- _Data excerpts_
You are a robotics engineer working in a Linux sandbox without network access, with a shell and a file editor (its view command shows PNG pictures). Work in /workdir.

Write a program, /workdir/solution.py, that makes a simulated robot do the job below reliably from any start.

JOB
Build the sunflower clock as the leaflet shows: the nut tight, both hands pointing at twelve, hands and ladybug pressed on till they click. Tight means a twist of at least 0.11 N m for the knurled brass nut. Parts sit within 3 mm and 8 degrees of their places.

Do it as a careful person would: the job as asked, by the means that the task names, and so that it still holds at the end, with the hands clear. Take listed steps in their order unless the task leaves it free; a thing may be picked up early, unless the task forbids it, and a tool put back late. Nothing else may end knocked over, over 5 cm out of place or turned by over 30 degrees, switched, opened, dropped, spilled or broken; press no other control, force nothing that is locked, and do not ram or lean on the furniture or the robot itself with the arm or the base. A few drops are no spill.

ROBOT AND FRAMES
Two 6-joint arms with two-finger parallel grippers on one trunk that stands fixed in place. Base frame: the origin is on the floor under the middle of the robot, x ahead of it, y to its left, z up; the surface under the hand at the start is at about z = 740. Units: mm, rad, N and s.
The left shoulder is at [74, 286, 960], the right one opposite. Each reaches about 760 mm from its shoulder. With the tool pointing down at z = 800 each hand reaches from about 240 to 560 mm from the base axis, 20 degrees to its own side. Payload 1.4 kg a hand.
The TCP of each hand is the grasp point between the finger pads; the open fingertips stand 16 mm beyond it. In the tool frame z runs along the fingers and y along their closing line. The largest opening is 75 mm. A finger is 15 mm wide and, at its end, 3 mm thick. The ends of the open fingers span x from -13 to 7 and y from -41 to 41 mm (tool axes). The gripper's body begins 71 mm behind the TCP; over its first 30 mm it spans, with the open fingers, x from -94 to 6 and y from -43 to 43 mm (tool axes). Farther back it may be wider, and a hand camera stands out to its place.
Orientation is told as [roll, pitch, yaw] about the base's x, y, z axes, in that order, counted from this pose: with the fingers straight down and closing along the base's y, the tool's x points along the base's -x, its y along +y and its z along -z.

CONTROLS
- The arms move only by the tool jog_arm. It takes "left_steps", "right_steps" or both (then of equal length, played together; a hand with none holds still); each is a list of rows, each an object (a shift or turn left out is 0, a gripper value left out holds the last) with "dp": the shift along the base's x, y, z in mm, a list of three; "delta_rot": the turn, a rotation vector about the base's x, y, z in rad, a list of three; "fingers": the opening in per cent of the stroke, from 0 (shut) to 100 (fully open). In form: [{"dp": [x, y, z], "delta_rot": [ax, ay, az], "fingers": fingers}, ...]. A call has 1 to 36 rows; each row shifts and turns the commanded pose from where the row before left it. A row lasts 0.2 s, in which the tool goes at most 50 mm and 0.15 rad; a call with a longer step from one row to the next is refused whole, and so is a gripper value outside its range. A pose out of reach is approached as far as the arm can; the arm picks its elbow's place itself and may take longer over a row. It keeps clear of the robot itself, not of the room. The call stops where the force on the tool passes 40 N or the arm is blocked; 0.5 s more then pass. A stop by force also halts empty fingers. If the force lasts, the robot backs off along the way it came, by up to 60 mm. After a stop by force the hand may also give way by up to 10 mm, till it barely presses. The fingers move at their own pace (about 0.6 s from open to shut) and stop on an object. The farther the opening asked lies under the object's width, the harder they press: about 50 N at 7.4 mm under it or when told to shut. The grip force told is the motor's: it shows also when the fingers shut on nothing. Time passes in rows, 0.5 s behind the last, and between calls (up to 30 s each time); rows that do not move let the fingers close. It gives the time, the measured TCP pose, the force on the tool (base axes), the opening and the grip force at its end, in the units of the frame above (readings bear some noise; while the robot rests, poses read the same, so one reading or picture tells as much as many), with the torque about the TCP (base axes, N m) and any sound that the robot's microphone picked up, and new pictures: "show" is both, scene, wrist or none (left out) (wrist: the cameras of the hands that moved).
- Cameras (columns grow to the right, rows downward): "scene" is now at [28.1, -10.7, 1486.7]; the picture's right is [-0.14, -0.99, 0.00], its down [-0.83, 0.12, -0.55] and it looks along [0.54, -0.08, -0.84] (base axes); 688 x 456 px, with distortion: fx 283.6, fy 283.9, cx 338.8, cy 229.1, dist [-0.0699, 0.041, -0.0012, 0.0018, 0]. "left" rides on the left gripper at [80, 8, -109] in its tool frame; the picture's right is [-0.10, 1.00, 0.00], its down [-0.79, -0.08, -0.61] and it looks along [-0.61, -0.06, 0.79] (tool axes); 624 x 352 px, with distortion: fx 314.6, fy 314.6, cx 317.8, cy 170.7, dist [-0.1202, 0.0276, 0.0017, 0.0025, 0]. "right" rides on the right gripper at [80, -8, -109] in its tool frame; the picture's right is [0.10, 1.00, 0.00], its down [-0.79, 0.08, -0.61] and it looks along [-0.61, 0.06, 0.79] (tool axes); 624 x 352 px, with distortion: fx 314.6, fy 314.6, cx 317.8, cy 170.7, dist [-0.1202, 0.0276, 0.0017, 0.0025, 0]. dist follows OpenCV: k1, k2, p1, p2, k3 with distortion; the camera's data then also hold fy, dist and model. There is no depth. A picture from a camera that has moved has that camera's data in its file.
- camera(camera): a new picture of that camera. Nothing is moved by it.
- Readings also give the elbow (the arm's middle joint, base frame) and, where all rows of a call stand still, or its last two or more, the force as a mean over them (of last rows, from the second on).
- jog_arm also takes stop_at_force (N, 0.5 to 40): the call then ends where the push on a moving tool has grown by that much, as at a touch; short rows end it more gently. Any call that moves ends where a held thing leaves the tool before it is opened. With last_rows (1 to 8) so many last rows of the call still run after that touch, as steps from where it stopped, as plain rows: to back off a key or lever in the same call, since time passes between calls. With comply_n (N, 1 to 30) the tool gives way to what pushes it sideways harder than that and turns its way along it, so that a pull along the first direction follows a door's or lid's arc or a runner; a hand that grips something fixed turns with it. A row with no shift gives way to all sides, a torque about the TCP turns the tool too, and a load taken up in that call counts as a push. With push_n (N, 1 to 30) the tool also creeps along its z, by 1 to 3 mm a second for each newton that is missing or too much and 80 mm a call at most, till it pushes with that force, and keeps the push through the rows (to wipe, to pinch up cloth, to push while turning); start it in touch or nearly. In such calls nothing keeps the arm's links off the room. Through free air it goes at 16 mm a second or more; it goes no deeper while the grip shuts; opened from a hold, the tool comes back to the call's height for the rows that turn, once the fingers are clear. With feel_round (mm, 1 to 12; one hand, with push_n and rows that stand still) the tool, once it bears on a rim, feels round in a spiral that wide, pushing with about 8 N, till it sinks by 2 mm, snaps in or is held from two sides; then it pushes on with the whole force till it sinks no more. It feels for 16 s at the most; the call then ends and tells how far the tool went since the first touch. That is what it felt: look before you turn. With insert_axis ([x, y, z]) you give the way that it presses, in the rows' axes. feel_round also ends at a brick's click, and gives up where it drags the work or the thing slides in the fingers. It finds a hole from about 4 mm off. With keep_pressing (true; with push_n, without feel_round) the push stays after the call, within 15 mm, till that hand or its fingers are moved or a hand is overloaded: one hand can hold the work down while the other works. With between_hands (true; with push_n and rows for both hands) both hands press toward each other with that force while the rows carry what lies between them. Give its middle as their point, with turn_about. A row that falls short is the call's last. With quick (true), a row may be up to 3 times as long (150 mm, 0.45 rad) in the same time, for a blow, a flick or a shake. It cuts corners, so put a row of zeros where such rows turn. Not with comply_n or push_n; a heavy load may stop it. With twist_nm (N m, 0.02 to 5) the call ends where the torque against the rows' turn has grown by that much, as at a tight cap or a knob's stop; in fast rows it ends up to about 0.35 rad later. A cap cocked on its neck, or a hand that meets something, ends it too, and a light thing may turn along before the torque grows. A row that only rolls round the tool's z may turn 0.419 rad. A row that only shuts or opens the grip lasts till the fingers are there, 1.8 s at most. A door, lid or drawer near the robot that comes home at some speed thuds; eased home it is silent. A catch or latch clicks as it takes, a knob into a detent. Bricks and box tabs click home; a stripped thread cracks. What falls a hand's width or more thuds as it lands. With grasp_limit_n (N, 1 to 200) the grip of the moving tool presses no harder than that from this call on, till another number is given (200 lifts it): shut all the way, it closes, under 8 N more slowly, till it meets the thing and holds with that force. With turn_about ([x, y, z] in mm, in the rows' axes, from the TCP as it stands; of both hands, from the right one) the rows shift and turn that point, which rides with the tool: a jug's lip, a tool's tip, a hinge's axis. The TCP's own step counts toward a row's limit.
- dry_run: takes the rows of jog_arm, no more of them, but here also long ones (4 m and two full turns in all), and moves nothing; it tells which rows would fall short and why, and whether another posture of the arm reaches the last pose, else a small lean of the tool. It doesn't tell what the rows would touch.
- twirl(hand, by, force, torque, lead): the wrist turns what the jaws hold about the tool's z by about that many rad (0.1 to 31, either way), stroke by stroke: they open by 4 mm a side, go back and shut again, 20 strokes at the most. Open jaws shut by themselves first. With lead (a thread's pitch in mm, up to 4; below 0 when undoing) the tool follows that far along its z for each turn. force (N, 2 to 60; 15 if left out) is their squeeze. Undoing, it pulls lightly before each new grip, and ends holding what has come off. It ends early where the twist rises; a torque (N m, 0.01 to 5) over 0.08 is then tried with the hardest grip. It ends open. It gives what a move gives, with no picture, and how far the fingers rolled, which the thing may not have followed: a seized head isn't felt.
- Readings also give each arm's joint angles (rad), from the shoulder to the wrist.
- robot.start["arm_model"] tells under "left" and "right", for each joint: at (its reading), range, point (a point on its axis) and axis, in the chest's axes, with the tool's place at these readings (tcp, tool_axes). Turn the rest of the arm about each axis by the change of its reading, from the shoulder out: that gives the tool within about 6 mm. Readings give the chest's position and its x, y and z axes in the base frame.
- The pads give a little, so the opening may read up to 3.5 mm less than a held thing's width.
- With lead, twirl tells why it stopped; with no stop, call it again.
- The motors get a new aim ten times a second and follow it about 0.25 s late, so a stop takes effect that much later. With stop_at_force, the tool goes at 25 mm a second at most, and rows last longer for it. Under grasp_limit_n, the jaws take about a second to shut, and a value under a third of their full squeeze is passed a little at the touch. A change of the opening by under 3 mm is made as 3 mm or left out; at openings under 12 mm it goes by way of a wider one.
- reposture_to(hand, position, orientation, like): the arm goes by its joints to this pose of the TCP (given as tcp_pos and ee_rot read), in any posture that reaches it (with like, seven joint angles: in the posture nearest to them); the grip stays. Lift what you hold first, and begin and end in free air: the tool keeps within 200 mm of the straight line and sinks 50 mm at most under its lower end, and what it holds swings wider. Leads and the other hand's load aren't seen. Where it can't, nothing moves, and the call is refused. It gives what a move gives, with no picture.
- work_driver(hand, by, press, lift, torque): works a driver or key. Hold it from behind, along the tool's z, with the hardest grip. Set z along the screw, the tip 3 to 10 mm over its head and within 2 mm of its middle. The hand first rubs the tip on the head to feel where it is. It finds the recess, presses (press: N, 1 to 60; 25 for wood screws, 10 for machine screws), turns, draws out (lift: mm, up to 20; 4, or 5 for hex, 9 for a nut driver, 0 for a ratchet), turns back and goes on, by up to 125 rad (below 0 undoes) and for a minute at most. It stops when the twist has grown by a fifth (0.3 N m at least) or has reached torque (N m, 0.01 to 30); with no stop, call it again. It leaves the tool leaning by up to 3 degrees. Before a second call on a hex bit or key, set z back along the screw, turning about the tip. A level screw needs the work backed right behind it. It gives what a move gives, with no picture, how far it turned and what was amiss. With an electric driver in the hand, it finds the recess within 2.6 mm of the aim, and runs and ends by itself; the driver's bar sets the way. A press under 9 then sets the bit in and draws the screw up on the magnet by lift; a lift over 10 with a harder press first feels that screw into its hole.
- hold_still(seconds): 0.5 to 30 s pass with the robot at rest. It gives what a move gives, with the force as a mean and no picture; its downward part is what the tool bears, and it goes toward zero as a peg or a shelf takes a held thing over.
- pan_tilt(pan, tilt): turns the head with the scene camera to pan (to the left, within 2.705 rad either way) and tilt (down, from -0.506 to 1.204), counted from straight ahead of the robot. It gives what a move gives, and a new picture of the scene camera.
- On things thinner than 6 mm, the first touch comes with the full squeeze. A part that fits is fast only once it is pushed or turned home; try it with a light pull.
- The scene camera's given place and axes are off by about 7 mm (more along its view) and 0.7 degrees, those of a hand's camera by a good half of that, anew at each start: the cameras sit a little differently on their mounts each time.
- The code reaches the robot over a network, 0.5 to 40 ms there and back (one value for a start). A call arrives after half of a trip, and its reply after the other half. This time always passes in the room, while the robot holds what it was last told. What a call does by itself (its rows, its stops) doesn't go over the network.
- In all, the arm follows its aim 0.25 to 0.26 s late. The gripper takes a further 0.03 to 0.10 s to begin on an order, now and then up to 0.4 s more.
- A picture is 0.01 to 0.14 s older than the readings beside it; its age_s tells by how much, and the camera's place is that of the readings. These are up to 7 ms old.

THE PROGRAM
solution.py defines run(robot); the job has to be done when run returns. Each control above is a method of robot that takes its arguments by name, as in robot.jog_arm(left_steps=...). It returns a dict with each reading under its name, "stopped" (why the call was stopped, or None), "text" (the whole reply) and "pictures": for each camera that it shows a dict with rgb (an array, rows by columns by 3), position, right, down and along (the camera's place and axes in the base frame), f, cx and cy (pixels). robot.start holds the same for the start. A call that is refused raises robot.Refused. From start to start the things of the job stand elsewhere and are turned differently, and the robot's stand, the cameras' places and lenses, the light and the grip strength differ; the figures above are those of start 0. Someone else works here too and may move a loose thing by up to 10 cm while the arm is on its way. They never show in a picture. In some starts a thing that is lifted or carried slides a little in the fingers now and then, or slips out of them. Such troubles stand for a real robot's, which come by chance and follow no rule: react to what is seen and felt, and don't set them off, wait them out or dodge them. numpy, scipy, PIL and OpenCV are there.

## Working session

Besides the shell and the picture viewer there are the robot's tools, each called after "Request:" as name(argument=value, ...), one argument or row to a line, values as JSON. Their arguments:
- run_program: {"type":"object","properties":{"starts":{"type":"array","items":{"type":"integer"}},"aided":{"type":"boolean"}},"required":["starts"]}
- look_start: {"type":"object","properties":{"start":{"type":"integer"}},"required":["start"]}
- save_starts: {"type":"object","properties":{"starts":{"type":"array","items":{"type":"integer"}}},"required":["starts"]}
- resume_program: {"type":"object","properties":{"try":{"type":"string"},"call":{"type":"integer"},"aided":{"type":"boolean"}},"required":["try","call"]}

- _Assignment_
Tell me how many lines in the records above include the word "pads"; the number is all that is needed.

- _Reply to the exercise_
2